Его увезли на скорой. Tante Матильда поехала с ним. Я должна была подъехать позже, когда соберу ему кое-какие вещи: умывальные принадлежности, полотенце, все, что может ему понадобиться, но я была ужасно рассеяна, никак не могла собраться с мыслями. Не знала, где что лежит. Бегала вверх-вниз по лестнице, бормоча себе под нос. Вытащила из комода пять полотенец, пока до меня дошло, что это такое. То и дело роняла на пол вещи, словно позабыла, как пользоваться собственными руками.
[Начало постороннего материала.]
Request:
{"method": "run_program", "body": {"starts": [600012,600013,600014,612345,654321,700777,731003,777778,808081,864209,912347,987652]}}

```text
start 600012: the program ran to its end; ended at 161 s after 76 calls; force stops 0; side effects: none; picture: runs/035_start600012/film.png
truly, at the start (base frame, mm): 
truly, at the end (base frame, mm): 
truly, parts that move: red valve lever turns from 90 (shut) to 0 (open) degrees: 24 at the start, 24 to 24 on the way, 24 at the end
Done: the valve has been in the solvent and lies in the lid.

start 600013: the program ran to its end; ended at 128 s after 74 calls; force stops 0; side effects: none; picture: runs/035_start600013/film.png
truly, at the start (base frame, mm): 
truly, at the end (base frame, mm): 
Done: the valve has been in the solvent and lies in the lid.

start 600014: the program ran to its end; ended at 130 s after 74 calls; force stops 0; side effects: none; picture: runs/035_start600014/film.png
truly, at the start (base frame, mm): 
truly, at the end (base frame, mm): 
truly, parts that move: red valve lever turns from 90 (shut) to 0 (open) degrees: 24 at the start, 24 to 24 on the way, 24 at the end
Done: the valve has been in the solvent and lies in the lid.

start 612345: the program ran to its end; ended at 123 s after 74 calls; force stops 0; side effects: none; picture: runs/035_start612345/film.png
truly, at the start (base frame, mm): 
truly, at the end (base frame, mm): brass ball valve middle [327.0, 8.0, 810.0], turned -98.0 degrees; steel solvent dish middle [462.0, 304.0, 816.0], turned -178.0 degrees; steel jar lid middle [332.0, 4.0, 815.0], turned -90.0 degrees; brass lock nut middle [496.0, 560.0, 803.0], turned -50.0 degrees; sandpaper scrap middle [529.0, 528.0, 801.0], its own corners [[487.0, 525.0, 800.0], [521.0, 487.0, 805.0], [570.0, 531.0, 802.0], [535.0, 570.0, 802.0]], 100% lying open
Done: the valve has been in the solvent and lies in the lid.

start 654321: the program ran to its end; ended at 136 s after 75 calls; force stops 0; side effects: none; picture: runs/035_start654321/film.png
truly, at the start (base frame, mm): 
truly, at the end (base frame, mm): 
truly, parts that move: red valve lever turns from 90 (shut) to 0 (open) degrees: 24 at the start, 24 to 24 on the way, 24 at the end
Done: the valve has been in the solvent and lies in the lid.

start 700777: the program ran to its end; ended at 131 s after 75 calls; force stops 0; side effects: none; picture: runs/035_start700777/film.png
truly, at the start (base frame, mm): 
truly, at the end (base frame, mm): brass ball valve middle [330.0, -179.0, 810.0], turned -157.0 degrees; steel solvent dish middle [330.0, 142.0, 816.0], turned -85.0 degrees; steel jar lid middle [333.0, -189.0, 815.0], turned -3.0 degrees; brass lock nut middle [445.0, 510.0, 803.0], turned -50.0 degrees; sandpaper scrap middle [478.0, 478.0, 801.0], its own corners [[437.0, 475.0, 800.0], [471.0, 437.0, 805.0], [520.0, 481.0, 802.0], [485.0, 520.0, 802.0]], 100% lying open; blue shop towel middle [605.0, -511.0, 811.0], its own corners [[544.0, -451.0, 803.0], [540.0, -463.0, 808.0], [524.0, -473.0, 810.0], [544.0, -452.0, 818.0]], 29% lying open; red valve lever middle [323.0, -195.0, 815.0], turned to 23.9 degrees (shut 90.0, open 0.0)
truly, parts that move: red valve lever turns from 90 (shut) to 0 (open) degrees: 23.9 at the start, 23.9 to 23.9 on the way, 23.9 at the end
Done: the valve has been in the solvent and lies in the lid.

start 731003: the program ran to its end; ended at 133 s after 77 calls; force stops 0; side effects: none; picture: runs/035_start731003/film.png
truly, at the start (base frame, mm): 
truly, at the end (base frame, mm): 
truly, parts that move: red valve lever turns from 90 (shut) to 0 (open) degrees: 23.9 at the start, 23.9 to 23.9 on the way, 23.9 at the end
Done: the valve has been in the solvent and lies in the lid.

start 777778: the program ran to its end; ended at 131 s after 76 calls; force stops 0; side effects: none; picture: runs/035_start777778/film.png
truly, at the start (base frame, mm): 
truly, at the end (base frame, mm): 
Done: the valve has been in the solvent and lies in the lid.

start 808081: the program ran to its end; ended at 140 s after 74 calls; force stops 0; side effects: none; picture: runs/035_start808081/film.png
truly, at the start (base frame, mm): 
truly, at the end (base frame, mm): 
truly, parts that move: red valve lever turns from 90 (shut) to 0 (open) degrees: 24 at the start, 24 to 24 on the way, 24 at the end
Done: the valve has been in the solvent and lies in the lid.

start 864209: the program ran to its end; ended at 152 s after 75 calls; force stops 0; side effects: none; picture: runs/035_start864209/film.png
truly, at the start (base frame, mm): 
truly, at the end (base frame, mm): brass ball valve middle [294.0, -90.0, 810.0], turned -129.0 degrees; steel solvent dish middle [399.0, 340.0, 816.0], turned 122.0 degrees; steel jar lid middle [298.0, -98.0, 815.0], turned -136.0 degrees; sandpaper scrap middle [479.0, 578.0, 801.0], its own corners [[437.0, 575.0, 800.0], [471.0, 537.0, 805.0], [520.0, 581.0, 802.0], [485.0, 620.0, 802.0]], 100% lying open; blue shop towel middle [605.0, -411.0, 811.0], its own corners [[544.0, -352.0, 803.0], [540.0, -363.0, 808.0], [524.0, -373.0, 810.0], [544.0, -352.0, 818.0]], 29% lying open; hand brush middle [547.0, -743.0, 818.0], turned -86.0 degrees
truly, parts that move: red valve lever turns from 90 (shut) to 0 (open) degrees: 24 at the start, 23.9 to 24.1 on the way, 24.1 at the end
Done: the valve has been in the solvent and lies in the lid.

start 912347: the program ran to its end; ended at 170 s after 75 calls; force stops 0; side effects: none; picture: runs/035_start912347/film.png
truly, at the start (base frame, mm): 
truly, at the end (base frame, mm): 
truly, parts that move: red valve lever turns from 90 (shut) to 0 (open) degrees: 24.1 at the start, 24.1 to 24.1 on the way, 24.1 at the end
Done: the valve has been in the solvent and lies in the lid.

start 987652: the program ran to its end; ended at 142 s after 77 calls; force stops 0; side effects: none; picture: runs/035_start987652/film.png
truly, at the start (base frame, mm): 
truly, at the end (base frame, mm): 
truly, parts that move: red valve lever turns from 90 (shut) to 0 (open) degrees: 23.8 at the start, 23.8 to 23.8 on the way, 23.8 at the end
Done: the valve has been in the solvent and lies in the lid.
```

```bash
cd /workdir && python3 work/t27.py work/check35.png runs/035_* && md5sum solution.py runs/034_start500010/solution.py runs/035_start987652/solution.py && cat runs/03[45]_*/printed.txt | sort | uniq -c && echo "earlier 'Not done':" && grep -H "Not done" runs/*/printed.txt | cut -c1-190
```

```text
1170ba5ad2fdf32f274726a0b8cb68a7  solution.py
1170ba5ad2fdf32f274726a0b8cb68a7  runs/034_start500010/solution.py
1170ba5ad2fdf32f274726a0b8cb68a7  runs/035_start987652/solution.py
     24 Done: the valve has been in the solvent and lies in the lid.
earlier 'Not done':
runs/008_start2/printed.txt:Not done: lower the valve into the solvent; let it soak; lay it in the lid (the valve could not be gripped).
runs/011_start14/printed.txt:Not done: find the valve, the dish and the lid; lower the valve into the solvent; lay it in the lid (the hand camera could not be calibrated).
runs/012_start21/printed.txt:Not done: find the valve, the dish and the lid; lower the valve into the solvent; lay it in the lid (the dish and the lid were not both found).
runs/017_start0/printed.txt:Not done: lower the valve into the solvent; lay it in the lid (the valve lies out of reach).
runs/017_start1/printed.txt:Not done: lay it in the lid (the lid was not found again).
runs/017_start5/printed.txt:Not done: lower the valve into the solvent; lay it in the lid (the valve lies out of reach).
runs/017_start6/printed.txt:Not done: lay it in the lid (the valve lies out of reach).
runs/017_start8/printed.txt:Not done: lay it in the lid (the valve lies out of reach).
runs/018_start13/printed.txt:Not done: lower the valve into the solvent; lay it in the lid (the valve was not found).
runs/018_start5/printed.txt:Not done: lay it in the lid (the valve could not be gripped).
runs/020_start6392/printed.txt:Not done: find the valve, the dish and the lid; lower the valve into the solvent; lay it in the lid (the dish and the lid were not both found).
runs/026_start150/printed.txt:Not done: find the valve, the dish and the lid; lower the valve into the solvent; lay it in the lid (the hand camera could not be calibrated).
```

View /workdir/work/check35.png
Не могла найти ключи от машины. Наконец заплакала от полнейшей своей беспомощности. Выехала за ворота и только у самого шоссе вспомнила, что не включила фары. И все это время я молилась, яростно молилась, поскуливая, фанатично молилась Богу, который существовал только оттого, что я нуждалась в каком-нибудь боге, который был и остается последней надеждой отчаявшихся, потому что если ты живешь в мире, где бесконечная и прекрасная череда смертей и рождений не берет в расчет личность, даже такую сильную личность, как дядя Ксавьер, то наступает время, когда тебе настолько нужен твой собственный, личный Бог, что ты пойдешь на все, даже на то, чтобы самой его выдумать. Когда необходимо возложить на кого-то вину. За кого-то держаться, на кого-то рассчитывать.
Его положили в бокс с бледно-голубыми занавесками и с репродукцией цирка Дега на стене.
Я бежала по коридору, саквояж хлопал меня по ноге. Вышла медсестра и приложила палец к губам, чтобы я вела себя потише, но мне было плевать, кого я там побеспокою. Я все равно бежала. Лицо его на белой, накрахмаленной подушке было серым. Tante Матильда сидела на стуле у кровати. Волосы выбились из-под заколок, а ведь раньше я ни разу не видела, чтобы хоть одна прядь была у неё не на месте. Сестра принесла ещё один стул, чтобы мы сидели по обе стороны от кровати. Говорили, что он без сознания, но мне казалось, он просто спит и похрапывает во сне. Мы сидели, пока не пришли врачи, и нас попросили перейти в другую комнату, где стояли бежевые пластиковые стулья. Небо за окнами начало светлеть. В комнате горел нестерпимо яркий свет. От него все вокруг казалось пластмассовым, даже наша кожа. Я его выключила.